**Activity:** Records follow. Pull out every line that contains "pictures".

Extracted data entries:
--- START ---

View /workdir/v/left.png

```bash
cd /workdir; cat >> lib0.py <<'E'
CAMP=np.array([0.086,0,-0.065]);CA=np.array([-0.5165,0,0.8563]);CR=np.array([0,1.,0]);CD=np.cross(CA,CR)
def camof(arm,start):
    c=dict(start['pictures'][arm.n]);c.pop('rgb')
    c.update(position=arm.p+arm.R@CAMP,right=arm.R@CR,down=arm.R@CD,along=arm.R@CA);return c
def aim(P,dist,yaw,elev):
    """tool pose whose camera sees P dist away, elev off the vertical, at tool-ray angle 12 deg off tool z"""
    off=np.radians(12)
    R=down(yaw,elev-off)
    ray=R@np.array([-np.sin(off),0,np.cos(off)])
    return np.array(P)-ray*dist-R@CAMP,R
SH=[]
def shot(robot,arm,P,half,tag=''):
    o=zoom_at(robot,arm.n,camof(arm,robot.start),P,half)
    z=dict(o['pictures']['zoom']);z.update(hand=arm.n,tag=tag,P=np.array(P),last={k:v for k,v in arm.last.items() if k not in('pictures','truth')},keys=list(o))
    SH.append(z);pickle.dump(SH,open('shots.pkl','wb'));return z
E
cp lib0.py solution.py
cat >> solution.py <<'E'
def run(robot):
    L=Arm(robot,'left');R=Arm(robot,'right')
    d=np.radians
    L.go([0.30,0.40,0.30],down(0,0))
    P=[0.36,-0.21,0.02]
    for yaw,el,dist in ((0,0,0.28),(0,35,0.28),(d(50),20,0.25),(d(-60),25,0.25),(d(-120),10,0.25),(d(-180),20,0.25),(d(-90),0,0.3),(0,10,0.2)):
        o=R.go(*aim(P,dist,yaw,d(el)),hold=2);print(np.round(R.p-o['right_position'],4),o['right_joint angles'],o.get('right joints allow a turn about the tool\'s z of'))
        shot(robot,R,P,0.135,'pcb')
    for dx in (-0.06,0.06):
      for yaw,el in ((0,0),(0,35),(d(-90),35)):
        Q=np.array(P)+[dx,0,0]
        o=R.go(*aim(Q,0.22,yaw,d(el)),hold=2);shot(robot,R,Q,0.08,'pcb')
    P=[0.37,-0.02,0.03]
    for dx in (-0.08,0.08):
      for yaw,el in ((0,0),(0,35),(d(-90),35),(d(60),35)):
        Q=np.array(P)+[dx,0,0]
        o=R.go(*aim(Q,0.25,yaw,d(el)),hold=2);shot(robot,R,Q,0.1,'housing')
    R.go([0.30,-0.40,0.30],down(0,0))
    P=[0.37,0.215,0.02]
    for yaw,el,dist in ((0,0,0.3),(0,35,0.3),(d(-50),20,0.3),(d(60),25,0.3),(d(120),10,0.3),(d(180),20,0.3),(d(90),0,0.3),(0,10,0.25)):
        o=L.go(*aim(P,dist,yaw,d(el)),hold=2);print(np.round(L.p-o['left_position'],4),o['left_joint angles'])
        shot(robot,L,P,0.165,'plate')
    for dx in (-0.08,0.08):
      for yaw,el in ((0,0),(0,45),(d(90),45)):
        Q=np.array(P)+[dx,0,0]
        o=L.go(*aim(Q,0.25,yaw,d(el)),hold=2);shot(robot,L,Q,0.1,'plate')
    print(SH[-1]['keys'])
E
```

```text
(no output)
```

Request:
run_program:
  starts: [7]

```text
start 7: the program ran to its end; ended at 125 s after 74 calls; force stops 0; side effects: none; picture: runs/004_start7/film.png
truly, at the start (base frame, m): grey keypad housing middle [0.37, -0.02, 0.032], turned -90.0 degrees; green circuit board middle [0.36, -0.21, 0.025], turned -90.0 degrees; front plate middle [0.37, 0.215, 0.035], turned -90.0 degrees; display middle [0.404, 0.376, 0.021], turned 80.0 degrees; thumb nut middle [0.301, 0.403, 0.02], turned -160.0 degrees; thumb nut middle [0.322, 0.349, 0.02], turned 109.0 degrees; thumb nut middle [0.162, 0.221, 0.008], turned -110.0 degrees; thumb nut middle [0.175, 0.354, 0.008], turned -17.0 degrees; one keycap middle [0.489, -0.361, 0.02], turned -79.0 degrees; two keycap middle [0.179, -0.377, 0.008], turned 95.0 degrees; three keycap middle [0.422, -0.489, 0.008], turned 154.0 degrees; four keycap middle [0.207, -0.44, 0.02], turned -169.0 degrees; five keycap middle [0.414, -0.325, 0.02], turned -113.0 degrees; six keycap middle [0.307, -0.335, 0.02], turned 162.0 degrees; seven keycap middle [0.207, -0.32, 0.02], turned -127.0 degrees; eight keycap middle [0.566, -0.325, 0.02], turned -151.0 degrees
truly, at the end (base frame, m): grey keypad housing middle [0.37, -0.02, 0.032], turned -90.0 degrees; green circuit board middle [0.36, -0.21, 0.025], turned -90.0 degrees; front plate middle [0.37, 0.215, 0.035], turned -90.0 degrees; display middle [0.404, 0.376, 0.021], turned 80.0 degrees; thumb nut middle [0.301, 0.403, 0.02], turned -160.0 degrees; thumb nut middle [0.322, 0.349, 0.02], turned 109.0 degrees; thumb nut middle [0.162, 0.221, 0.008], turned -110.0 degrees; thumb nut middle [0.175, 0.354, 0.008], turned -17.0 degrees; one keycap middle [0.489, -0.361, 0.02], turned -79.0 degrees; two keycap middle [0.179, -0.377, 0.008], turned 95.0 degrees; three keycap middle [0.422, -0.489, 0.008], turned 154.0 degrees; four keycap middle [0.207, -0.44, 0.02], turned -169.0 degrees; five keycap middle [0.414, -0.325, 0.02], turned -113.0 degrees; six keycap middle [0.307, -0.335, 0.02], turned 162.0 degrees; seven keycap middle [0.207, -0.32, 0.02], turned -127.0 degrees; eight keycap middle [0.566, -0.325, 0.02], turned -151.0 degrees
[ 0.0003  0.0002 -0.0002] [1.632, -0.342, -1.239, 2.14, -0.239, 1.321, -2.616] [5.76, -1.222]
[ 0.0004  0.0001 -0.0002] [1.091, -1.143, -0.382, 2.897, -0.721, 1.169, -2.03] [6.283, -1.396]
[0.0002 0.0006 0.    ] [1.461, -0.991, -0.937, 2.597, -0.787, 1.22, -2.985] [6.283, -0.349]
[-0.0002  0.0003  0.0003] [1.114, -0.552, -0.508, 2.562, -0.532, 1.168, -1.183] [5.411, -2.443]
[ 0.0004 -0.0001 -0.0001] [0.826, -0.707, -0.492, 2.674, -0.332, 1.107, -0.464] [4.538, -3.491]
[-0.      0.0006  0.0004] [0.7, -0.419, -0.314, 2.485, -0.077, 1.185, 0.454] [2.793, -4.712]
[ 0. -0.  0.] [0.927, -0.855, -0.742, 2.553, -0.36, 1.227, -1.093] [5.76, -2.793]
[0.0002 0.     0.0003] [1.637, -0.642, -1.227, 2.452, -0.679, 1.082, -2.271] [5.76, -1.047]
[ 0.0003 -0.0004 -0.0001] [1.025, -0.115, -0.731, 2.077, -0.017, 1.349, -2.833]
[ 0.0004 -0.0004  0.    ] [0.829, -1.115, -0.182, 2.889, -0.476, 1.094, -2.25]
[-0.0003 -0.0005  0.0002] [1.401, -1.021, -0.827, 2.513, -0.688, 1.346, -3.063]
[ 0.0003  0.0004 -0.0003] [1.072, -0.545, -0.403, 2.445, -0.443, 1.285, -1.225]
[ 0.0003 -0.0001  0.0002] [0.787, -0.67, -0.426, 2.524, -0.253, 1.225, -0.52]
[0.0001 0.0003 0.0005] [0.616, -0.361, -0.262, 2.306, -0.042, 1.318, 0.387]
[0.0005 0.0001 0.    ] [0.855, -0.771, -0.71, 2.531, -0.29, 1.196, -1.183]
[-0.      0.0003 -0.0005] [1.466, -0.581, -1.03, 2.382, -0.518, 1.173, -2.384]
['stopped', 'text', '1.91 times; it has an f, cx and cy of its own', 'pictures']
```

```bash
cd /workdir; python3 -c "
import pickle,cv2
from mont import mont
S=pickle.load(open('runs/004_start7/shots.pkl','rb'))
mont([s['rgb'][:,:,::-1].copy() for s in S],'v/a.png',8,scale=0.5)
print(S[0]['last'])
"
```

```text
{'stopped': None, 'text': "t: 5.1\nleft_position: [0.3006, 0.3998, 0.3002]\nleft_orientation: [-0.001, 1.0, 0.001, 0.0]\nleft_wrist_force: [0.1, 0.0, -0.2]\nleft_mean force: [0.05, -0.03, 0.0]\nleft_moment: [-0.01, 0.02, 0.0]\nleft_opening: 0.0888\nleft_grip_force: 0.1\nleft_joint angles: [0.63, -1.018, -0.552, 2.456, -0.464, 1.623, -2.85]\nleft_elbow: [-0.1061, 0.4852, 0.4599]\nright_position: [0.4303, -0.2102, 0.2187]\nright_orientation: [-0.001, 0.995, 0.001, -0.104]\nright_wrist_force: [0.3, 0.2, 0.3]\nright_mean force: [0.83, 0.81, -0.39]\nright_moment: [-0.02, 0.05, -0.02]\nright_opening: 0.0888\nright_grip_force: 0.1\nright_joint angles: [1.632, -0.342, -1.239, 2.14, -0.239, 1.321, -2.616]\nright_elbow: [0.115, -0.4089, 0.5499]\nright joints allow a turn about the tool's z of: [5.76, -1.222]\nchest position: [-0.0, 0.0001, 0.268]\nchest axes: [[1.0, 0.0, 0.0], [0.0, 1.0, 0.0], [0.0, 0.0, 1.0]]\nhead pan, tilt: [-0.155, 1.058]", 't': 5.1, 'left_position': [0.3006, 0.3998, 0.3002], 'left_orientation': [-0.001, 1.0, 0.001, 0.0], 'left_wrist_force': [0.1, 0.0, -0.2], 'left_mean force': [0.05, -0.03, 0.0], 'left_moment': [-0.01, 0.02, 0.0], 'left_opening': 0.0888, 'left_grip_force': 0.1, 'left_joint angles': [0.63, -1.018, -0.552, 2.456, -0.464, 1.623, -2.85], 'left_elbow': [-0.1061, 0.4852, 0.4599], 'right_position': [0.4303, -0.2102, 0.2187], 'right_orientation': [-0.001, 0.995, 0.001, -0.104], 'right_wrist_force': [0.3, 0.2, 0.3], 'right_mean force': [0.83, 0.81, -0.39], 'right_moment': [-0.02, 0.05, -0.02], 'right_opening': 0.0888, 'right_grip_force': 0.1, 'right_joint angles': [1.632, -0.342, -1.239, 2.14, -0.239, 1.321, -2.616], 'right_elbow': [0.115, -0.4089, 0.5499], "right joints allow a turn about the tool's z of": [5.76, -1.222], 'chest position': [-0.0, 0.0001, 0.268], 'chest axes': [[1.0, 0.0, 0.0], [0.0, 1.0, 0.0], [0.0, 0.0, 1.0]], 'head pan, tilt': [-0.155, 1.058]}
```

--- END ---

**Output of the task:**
    c=dict(start['pictures'][arm.n]);c.pop('rgb')
    z=dict(o['pictures']['zoom']);z.update(hand=arm.n,tag=tag,P=np.array(P),last={k:v for k,v in arm.last.items() if k not in('pictures','truth')},keys=list(o))
['stopped', 'text', '1.91 times; it has an f, cx and cy of its own', 'pictures']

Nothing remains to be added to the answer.